Erste Binsfelder Kunst- und Kultur-Ausstellung

im

Gemeindemuseum der Binsfelder Heimatstuben

 

Über die Osterfeiertage und am 1. Mai stellten Binsfelder Künstlerinnen und Künstler ihre Werke in den Räumen des Gemeinde- und Heimatmuseums im Rahmen einer Vernissage unter dem Motto "Binsfelder Kunst & Kultur" dem begeisterten Publikum vor.

Vor allem ermöglichte die richtige Mischung aus Kunst und Kultur ein nettes Beisammensein unter Interessierten jeden Alters.

Das machte die erste Binsfelder Kunst- und Kultur-Ausstellung, die stark frequentiert wurde, zu einem angenehmen Erlebnis für die Besucher und für die Ausstellenden.

 

Impressionen zur Kunst- und Kulturausstellung 2011 in den Binsfelder Heimatstuben (Zur Bildergalerie auf das Bild klicken.)

Impressionen Kunst- und Kulturausstellung 2011

 

Unikate Gemälde wie Leinwandbilder, Ölbilder, Aquarelle, Gemälde mit Spachtel- und Strukturtechniken, moderne wie klassische als auch gegenständliche wie Porträts-Malerei, kubistische Bilder und vieles mehr an Malkunst zeigten das hohe Niveau der Künstlerinnen und Künstler. Beeindruckend ist zudem die Detailtreue der Gemälde sowie die Präzision der Ausführung.

Zu sehen gab es auch erstaunliche Handarbeiten, Tischware, Kleidung, Unter- und Nachtkleidung sowie Porzellan aus der guten alten Zeit als auch sehr alte Zeitschriften eines Binsfelder Lebensmittelmarktes. Diese Sammlung bemerkenswerter alter und heute seltener Artefakte zeigte uns "wie´s früher war" und somit den Unterschied zwischen dem Leben am Anfang des vorigen Jahrhunderts und der heutigen modernen Zeit bewusst auf. In früheren Zeiten war es üblich, dass Hausfrauen solche wie die gezeigten Stick- und Häkelarbeiten zusätzlich zu der Hausarbeit ausführten. Da dies viel Zeit erforderte, war ein großer Familiensinn vonnöten und es musste mit viel Herz daran gearbeitet werden. Die gezeigten Handarbeiten zeigen Variationen, die früher sehr bekannt waren aber wegen der erforderlichen Präzision und Geduld immer mehr in Vergessenheit geraten.

Auch die Kinder der KiTa, haben ihre Bilder, in die sie viel Zeit und Ausdauer investierten, der Öffentlichkeit gerne präsentiert.
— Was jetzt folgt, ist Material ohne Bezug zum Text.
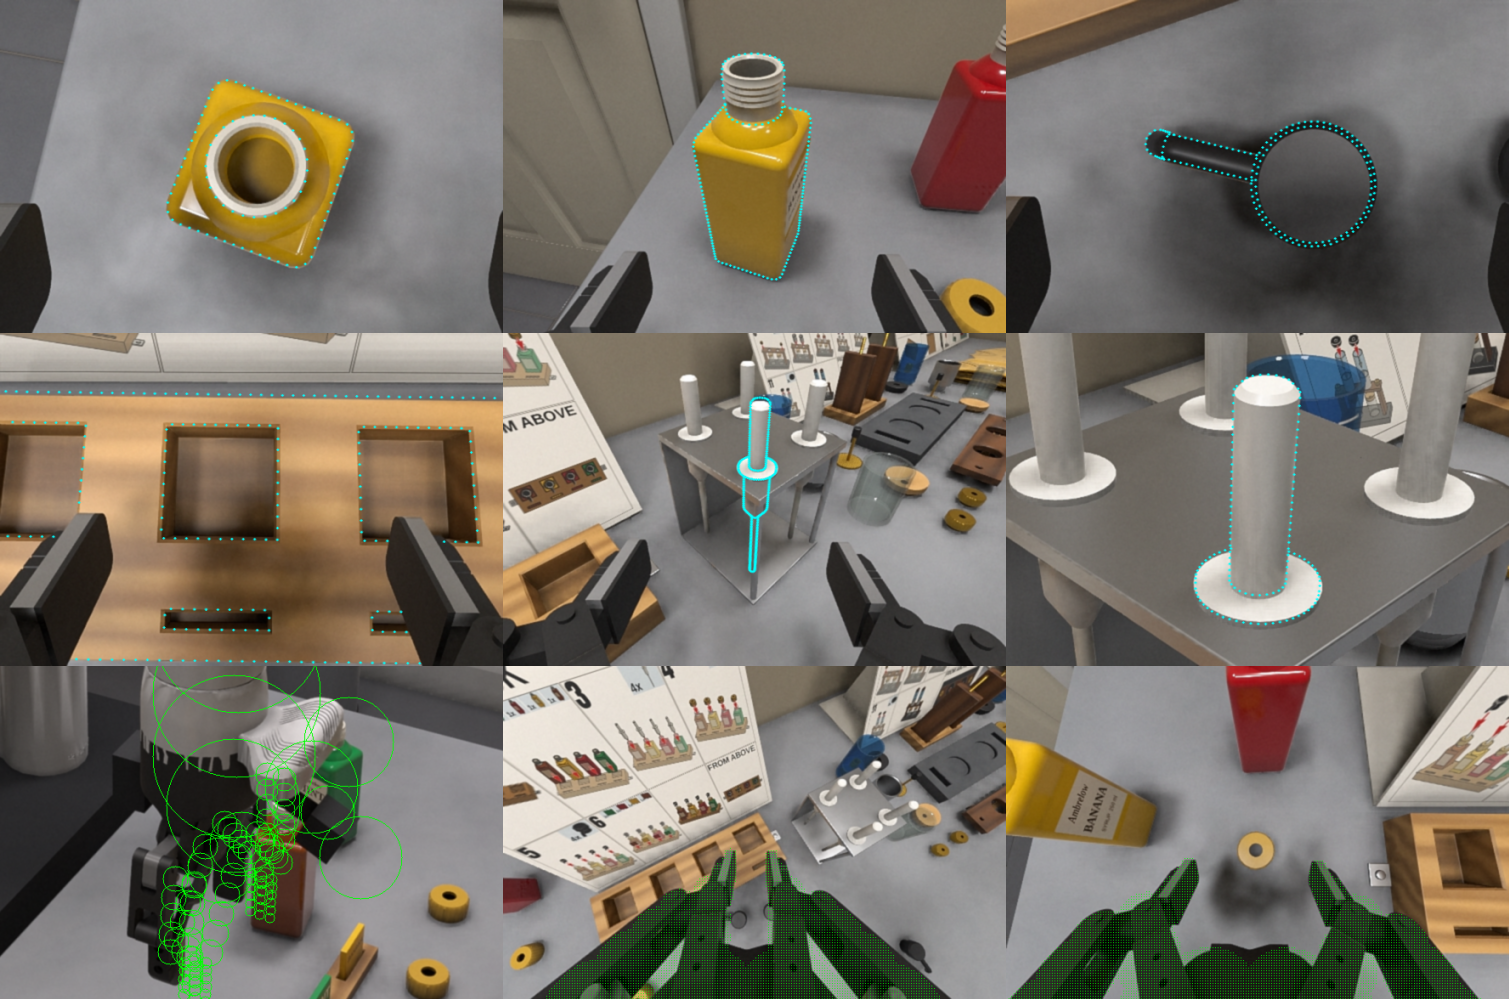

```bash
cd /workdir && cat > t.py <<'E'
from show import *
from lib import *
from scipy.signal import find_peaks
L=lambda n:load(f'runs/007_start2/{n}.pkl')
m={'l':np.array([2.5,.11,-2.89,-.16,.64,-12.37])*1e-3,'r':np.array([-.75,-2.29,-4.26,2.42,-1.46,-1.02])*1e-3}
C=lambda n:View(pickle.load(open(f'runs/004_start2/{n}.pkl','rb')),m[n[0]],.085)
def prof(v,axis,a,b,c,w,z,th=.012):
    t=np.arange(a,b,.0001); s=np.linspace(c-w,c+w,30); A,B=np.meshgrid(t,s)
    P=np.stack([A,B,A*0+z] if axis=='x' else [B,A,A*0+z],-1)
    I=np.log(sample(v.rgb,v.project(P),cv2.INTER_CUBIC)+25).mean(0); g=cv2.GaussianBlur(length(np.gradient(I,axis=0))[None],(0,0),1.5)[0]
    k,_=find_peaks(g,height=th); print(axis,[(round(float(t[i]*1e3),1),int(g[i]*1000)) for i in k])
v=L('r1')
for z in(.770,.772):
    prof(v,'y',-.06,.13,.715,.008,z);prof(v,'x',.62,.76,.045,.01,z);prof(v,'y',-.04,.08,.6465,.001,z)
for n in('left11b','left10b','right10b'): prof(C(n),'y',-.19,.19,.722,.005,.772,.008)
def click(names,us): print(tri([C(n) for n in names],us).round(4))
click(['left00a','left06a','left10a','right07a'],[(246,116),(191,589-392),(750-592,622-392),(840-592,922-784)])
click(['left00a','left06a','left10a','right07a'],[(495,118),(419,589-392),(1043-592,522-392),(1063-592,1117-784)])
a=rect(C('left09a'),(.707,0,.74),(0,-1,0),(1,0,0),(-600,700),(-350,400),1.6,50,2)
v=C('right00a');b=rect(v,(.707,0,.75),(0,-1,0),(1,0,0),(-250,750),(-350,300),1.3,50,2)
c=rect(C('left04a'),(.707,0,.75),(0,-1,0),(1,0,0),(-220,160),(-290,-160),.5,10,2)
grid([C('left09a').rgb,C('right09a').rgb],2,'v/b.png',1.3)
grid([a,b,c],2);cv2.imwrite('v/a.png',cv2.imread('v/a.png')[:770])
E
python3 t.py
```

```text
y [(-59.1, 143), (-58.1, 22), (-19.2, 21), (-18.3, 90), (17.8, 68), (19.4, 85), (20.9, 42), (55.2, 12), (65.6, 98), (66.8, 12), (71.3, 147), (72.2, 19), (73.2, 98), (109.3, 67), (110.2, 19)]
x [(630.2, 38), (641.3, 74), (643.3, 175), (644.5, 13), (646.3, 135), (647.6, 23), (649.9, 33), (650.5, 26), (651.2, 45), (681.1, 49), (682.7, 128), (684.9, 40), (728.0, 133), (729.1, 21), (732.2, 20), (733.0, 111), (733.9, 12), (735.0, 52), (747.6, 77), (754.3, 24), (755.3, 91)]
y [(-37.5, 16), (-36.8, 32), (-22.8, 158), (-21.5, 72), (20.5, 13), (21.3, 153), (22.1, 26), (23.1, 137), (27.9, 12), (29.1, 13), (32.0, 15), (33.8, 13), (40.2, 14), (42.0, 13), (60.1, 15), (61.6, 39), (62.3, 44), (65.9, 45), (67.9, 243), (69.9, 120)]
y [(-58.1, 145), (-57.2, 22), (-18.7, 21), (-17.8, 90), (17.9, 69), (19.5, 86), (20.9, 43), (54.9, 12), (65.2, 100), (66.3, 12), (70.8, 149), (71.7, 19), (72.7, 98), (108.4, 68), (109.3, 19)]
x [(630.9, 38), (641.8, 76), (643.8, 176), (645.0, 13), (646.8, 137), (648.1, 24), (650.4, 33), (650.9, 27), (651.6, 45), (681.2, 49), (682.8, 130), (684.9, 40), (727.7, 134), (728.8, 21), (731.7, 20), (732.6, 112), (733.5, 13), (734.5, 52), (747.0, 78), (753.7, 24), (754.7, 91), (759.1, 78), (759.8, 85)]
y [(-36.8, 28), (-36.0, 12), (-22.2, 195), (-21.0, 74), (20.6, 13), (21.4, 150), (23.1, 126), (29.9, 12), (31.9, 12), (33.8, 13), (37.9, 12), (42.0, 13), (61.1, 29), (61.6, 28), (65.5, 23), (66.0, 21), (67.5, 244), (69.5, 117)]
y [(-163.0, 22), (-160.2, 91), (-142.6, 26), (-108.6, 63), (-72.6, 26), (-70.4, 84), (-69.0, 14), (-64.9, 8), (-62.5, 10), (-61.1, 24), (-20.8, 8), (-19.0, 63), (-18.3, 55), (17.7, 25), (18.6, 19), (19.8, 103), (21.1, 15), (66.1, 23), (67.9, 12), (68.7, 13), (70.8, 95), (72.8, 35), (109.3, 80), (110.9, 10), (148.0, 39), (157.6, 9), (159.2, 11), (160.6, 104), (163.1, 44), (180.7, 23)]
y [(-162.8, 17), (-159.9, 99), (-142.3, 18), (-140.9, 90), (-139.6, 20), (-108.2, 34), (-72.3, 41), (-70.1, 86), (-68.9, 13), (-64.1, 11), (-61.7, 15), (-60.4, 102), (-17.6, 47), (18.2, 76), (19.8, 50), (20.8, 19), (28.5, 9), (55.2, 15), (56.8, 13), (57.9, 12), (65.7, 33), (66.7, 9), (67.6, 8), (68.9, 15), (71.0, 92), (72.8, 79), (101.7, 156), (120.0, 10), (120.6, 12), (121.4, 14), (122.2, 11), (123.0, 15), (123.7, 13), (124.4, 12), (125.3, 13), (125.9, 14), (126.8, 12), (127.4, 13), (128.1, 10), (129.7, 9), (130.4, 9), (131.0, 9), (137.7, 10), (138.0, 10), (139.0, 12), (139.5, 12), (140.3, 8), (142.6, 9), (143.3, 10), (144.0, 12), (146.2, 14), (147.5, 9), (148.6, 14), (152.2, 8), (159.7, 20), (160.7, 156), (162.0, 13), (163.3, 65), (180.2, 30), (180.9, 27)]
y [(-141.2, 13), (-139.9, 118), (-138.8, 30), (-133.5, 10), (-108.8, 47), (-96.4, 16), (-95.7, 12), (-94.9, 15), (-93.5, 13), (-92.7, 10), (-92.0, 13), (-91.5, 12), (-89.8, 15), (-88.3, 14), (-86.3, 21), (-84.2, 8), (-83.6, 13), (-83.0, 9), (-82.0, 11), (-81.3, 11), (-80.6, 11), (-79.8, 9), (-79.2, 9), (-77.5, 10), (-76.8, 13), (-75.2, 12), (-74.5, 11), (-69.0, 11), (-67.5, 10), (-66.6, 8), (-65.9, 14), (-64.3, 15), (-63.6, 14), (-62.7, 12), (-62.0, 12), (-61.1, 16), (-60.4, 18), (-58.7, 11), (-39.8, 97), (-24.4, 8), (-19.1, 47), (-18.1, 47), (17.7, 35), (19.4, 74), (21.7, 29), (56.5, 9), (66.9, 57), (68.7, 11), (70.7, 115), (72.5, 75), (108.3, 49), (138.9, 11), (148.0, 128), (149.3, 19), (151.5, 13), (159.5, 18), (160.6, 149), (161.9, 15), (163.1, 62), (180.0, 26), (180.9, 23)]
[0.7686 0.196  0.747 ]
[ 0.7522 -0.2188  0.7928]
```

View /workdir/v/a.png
Farbenfrohe Malerei und Bastelei zeigen uns, wie Kinder ihre Welt und die Natur erleben. Alle Bilder sind kommentiert und mit dem Namen des Kindes ausgestellt.

Interessante Einblicke in die Welt der Mineralien gewährte die Präsentation seltener Kristalle, Quarze, Fossilien und Steine, die sich durch ihren künstlerischen Schnitt und den arbeitsintensiven Schliff auszeichnen und nach systemischer Ordnung präsentiert wurden. Alle Steine stammen aus der hiesigen Umgebung und wurden mit Beschreibung von Art und Fundort versehen. Die Wirkung der Zusammenstellung ist hinsichtlich der Vielfalt, der Ordnung nach Farbe, Größe und Schliff für den Betrachter immer wieder beeindruckend.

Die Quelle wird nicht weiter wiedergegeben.